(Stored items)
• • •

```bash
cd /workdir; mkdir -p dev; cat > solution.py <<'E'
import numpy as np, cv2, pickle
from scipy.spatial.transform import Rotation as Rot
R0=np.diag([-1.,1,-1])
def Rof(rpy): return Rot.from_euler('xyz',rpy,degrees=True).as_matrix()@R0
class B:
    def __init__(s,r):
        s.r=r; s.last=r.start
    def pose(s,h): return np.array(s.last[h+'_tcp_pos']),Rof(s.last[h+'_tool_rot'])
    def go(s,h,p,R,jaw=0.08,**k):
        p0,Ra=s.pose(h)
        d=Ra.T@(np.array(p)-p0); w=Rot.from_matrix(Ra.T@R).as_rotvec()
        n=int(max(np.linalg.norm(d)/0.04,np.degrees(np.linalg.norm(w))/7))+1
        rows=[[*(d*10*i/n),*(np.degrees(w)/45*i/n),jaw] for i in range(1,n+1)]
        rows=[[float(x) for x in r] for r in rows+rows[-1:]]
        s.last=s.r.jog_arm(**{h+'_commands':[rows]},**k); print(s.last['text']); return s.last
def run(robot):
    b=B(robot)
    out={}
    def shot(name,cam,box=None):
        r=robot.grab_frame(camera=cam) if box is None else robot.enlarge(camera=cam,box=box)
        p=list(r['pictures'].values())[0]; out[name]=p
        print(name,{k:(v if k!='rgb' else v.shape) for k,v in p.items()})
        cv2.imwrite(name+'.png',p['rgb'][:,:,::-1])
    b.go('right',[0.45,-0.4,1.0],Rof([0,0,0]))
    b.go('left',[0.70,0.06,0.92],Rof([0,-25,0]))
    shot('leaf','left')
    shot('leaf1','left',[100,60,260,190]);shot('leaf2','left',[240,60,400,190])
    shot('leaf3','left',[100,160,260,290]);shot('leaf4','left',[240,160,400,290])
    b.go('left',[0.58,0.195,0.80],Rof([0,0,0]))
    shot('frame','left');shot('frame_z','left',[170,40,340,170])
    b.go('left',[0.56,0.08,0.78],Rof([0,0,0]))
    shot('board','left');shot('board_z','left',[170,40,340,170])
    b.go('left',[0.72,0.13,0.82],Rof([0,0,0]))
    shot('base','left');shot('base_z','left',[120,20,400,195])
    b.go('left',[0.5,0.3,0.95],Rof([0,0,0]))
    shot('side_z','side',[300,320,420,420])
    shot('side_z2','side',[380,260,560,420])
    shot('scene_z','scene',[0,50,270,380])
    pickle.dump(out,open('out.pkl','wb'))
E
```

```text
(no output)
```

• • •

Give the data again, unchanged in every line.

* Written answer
```bash
cd /workdir; mkdir -p dev; cat > solution.py <<'E'
import numpy as np, cv2, pickle
from scipy.spatial.transform import Rotation as Rot
R0=np.diag([-1.,1,-1])
def Rof(rpy): return Rot.from_euler('xyz',rpy,degrees=True).as_matrix()@R0
class B:
    def __init__(s,r):
        s.r=r; s.last=r.start
    def pose(s,h): return np.array(s.last[h+'_tcp_pos']),Rof(s.last[h+'_tool_rot'])
    def go(s,h,p,R,jaw=0.08,**k):
        p0,Ra=s.pose(h)
        d=Ra.T@(np.array(p)-p0); w=Rot.from_matrix(Ra.T@R).as_rotvec()
        n=int(max(np.linalg.norm(d)/0.04,np.degrees(np.linalg.norm(w))/7))+1
        rows=[[*(d*10*i/n),*(np.degrees(w)/45*i/n),jaw] for i in range(1,n+1)]
        rows=[[float(x) for x in r] for r in rows+rows[-1:]]
        s.last=s.r.jog_arm(**{h+'_commands':[rows]},**k); print(s.last['text']); return s.last
def run(robot):
    b=B(robot)
    out={}
    def shot(name,cam,box=None):
        r=robot.grab_frame(camera=cam) if box is None else robot.enlarge(camera=cam,box=box)
        p=list(r['pictures'].values())[0]; out[name]=p
        print(name,{k:(v if k!='rgb' else v.shape) for k,v in p.items()})
        cv2.imwrite(name+'.png',p['rgb'][:,:,::-1])
    b.go('right',[0.45,-0.4,1.0],Rof([0,0,0]))
    b.go('left',[0.70,0.06,0.92],Rof([0,-25,0]))
    shot('leaf','left')
    shot('leaf1','left',[100,60,260,190]);shot('leaf2','left',[240,60,400,190])
    shot('leaf3','left',[100,160,260,290]);shot('leaf4','left',[240,160,400,290])
    b.go('left',[0.58,0.195,0.80],Rof([0,0,0]))
    shot('frame','left');shot('frame_z','left',[170,40,340,170])
    b.go('left',[0.56,0.08,0.78],Rof([0,0,0]))
    shot('board','left');shot('board_z','left',[170,40,340,170])
    b.go('left',[0.72,0.13,0.82],Rof([0,0,0]))
    shot('base','left');shot('base_z','left',[120,20,400,195])
    b.go('left',[0.5,0.3,0.95],Rof([0,0,0]))
    shot('side_z','side',[300,320,420,420])
    shot('side_z2','side',[380,260,560,420])
    shot('scene_z','scene',[0,50,270,380])
    pickle.dump(out,open('out.pkl','wb'))
E
```

```text
(no output)
```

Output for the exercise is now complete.